A recent tweet from Hawaii’s lieutenant governor.

How the HTA could do this by slashing its $ 79 million budget by $ 20 million thanks to House Bill 862 – which relieves the agency and leaves its financial security in the balance – is unclear.

But local government officials are realizing that tourists can no longer willfully flood the islands.

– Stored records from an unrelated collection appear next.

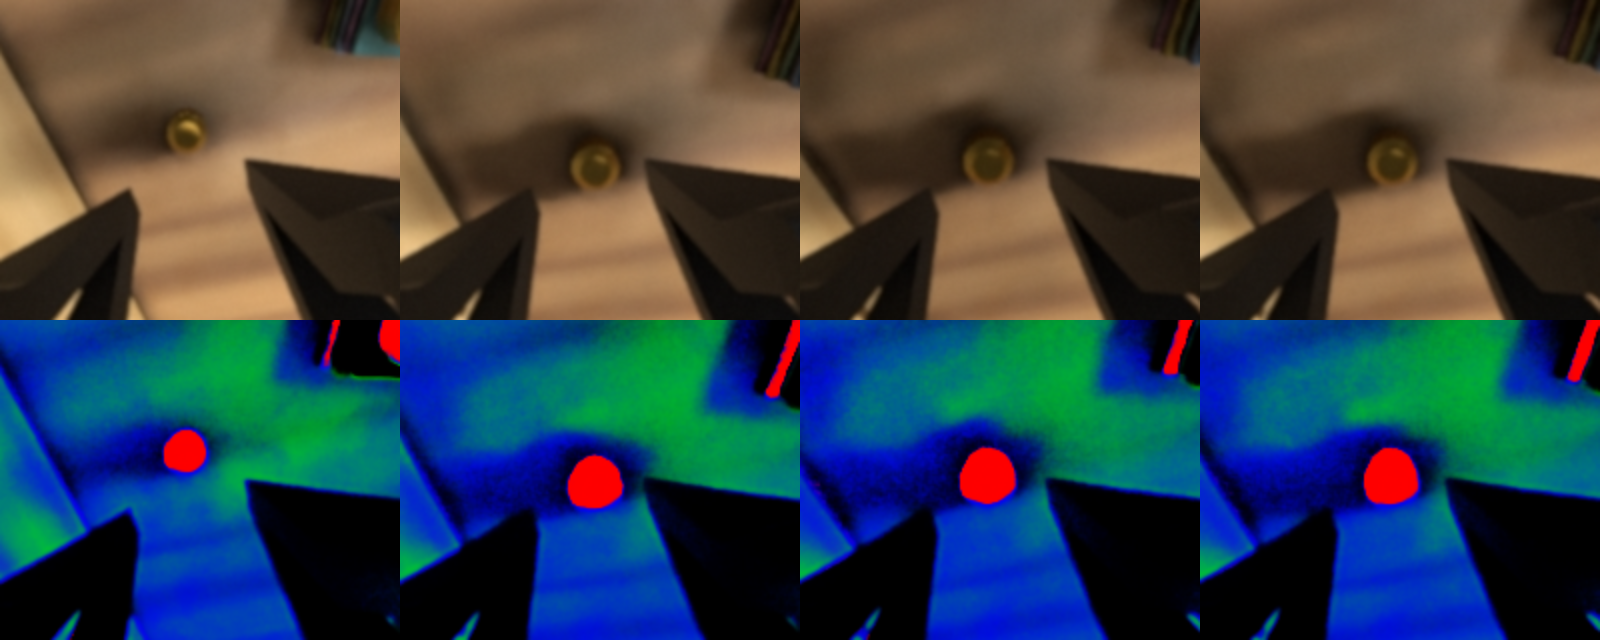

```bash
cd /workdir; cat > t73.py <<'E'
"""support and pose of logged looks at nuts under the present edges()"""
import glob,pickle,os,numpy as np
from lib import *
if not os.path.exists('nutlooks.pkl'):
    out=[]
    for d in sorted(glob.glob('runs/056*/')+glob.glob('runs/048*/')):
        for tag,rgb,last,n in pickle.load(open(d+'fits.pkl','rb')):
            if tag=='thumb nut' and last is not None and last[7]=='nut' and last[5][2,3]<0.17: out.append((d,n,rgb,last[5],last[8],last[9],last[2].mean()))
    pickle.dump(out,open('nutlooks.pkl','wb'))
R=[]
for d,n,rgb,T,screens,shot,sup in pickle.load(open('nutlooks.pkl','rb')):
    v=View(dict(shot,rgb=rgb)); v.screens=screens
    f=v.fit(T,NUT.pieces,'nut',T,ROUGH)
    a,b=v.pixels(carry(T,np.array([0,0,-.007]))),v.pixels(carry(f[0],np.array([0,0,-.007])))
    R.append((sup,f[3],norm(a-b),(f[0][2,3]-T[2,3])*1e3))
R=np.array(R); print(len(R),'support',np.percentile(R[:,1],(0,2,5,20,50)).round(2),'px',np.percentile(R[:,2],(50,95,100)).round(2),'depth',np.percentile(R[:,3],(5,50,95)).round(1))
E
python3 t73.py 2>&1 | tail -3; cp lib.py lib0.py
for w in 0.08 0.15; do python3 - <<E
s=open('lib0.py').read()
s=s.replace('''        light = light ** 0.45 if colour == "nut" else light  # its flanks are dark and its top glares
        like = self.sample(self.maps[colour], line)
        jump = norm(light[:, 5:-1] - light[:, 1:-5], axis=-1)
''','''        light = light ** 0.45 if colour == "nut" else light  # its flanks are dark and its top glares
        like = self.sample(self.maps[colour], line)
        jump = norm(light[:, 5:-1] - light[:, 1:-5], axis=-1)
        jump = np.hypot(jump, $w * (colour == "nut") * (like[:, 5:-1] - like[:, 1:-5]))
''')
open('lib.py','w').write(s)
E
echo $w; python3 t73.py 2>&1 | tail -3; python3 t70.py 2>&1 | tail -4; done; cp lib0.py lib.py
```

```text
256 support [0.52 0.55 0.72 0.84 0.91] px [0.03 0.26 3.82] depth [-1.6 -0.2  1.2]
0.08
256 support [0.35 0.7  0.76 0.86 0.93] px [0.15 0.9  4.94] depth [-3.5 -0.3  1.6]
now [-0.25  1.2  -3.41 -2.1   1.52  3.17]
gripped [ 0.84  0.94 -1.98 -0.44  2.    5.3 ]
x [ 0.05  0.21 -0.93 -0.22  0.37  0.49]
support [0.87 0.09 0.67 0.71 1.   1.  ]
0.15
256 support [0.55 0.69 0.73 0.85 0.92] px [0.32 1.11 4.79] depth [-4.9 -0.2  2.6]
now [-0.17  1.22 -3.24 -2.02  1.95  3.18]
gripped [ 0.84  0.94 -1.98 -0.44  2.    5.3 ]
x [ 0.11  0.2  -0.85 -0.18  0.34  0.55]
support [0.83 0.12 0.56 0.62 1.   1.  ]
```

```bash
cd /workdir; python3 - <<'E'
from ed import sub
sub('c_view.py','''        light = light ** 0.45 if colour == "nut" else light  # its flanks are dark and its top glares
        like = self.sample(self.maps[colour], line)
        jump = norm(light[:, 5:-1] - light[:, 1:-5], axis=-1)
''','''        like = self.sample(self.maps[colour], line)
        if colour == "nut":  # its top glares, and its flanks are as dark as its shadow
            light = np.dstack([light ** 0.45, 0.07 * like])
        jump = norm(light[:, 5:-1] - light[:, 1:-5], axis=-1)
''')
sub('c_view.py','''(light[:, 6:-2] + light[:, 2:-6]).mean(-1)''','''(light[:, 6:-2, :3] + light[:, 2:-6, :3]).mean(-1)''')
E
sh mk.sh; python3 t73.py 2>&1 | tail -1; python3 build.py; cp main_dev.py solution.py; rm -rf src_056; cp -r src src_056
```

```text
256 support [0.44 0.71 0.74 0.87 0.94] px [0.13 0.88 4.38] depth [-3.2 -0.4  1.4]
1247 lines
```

Governor David Ige tweeted this week after reports of tourists messing with monk seals: “Visitors to our islands – you are asked to respect our people, our culture and our laws protecting endangered species not found anywhere else in the world . For those who don’t, make no mistake, you will be prosecuted to the fullest extent of the law. “

Meanwhile, Hawaii’s image as a resort wonderland is being sustained by popular entertainment such as the new HBO miniseries “The White Lotus”. As The Atlantic put it, the series is a gathering of wealthy guests trying to escape their troubles at a five-star resort on Kauai – a show “about rich people rotting in their own toxic privilege” .

I didn’t see the show, but the promotional photo – reproduced below – speaks volumes.

A screenshot from the website of the new HBO series “The White Lotus”.